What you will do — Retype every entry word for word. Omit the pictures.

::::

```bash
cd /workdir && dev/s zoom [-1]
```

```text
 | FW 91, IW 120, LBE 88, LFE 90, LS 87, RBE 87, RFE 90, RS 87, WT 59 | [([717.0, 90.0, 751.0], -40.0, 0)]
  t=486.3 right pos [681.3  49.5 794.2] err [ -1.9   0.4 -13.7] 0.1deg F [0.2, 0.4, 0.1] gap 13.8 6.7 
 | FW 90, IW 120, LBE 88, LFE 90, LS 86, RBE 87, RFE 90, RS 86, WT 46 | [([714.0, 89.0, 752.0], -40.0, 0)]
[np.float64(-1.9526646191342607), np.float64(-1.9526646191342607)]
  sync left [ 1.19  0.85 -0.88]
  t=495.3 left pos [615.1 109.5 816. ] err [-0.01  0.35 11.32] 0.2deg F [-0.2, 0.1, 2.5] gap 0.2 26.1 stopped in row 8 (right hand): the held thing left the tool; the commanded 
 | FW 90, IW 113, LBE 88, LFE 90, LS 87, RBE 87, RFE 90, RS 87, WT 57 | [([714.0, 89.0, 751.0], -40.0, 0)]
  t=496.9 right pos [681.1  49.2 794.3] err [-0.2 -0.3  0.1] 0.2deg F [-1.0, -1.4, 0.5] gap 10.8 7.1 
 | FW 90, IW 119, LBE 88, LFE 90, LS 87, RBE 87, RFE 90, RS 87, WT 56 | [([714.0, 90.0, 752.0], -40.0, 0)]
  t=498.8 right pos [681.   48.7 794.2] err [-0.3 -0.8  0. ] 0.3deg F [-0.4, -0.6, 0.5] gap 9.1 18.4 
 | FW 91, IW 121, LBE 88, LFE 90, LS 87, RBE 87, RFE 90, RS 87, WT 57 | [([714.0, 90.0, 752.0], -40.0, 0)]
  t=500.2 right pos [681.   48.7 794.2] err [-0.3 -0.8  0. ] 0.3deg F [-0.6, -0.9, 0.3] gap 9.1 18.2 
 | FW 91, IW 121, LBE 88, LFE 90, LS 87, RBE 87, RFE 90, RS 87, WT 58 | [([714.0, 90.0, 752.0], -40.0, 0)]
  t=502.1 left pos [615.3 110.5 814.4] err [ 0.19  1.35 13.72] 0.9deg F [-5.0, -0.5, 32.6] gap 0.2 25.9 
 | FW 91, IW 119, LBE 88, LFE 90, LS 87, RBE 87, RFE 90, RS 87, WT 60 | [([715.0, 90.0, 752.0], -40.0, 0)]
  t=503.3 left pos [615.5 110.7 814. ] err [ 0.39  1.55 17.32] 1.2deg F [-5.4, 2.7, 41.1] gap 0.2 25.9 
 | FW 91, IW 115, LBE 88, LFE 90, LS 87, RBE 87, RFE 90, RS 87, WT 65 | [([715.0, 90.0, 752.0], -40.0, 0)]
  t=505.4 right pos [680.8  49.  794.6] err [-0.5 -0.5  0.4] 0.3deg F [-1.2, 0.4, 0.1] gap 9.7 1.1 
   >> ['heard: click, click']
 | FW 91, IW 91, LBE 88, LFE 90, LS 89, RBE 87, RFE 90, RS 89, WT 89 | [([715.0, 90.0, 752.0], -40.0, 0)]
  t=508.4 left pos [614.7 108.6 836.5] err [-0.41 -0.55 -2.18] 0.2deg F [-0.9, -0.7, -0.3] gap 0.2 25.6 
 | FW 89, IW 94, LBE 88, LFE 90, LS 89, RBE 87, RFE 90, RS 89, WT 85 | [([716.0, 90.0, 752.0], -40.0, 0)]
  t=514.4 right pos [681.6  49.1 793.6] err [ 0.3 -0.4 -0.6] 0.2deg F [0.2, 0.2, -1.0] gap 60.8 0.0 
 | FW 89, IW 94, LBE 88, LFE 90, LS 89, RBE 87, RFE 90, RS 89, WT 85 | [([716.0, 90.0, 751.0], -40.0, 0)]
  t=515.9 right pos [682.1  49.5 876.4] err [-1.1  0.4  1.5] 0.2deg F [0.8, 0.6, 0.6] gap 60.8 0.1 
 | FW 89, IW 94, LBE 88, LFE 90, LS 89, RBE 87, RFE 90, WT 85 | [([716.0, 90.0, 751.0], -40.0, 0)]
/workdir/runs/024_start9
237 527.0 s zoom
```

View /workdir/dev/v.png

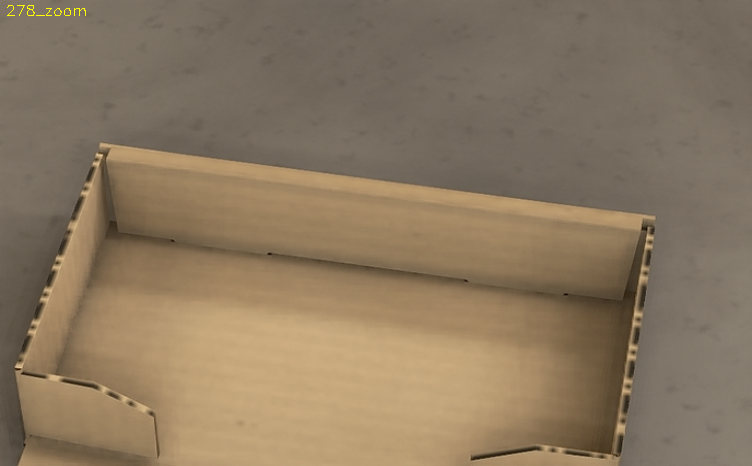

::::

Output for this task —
```bash
cd /workdir && dev/s zoom [-1]
```

```text
 | FW 91, IW 120, LBE 88, LFE 90, LS 87, RBE 87, RFE 90, RS 87, WT 59 | [([717.0, 90.0, 751.0], -40.0, 0)]
  t=486.3 right pos [681.3  49.5 794.2] err [ -1.9   0.4 -13.7] 0.1deg F [0.2, 0.4, 0.1] gap 13.8 6.7 
 | FW 90, IW 120, LBE 88, LFE 90, LS 86, RBE 87, RFE 90, RS 86, WT 46 | [([714.0, 89.0, 752.0], -40.0, 0)]
[np.float64(-1.9526646191342607), np.float64(-1.9526646191342607)]
  sync left [ 1.19  0.85 -0.88]
  t=495.3 left pos [615.1 109.5 816. ] err [-0.01  0.35 11.32] 0.2deg F [-0.2, 0.1, 2.5] gap 0.2 26.1 stopped in row 8 (right hand): the held thing left the tool; the commanded 
 | FW 90, IW 113, LBE 88, LFE 90, LS 87, RBE 87, RFE 90, RS 87, WT 57 | [([714.0, 89.0, 751.0], -40.0, 0)]
  t=496.9 right pos [681.1  49.2 794.3] err [-0.2 -0.3  0.1] 0.2deg F [-1.0, -1.4, 0.5] gap 10.8 7.1 
 | FW 90, IW 119, LBE 88, LFE 90, LS 87, RBE 87, RFE 90, RS 87, WT 56 | [([714.0, 90.0, 752.0], -40.0, 0)]
  t=498.8 right pos [681.   48.7 794.2] err [-0.3 -0.8  0. ] 0.3deg F [-0.4, -0.6, 0.5] gap 9.1 18.4 
 | FW 91, IW 121, LBE 88, LFE 90, LS 87, RBE 87, RFE 90, RS 87, WT 57 | [([714.0, 90.0, 752.0], -40.0, 0)]
  t=500.2 right pos [681.   48.7 794.2] err [-0.3 -0.8  0. ] 0.3deg F [-0.6, -0.9, 0.3] gap 9.1 18.2 
 | FW 91, IW 121, LBE 88, LFE 90, LS 87, RBE 87, RFE 90, RS 87, WT 58 | [([714.0, 90.0, 752.0], -40.0, 0)]
  t=502.1 left pos [615.3 110.5 814.4] err [ 0.19  1.35 13.72] 0.9deg F [-5.0, -0.5, 32.6] gap 0.2 25.9 
 | FW 91, IW 119, LBE 88, LFE 90, LS 87, RBE 87, RFE 90, RS 87, WT 60 | [([715.0, 90.0, 752.0], -40.0, 0)]
  t=503.3 left pos [615.5 110.7 814. ] err [ 0.39  1.55 17.32] 1.2deg F [-5.4, 2.7, 41.1] gap 0.2 25.9 
 | FW 91, IW 115, LBE 88, LFE 90, LS 87, RBE 87, RFE 90, RS 87, WT 65 | [([715.0, 90.0, 752.0], -40.0, 0)]
  t=505.4 right pos [680.8  49.  794.6] err [-0.5 -0.5  0.4] 0.3deg F [-1.2, 0.4, 0.1] gap 9.7 1.1 
   >> ['heard: click, click']
 | FW 91, IW 91, LBE 88, LFE 90, LS 89, RBE 87, RFE 90, RS 89, WT 89 | [([715.0, 90.0, 752.0], -40.0, 0)]
  t=508.4 left pos [614.7 108.6 836.5] err [-0.41 -0.55 -2.18] 0.2deg F [-0.9, -0.7, -0.3] gap 0.2 25.6 
 | FW 89, IW 94, LBE 88, LFE 90, LS 89, RBE 87, RFE 90, RS 89, WT 85 | [([716.0, 90.0, 752.0], -40.0, 0)]
  t=514.4 right pos [681.6  49.1 793.6] err [ 0.3 -0.4 -0.6] 0.2deg F [0.2, 0.2, -1.0] gap 60.8 0.0 
 | FW 89, IW 94, LBE 88, LFE 90, LS 89, RBE 87, RFE 90, RS 89, WT 85 | [([716.0, 90.0, 751.0], -40.0, 0)]
  t=515.9 right pos [682.1  49.5 876.4] err [-1.1  0.4  1.5] 0.2deg F [0.8, 0.6, 0.6] gap 60.8 0.1 
 | FW 89, IW 94, LBE 88, LFE 90, LS 89, RBE 87, RFE 90, WT 85 | [([716.0, 90.0, 751.0], -40.0, 0)]
/workdir/runs/024_start9
237 527.0 s zoom
```

View /workdir/dev/v.png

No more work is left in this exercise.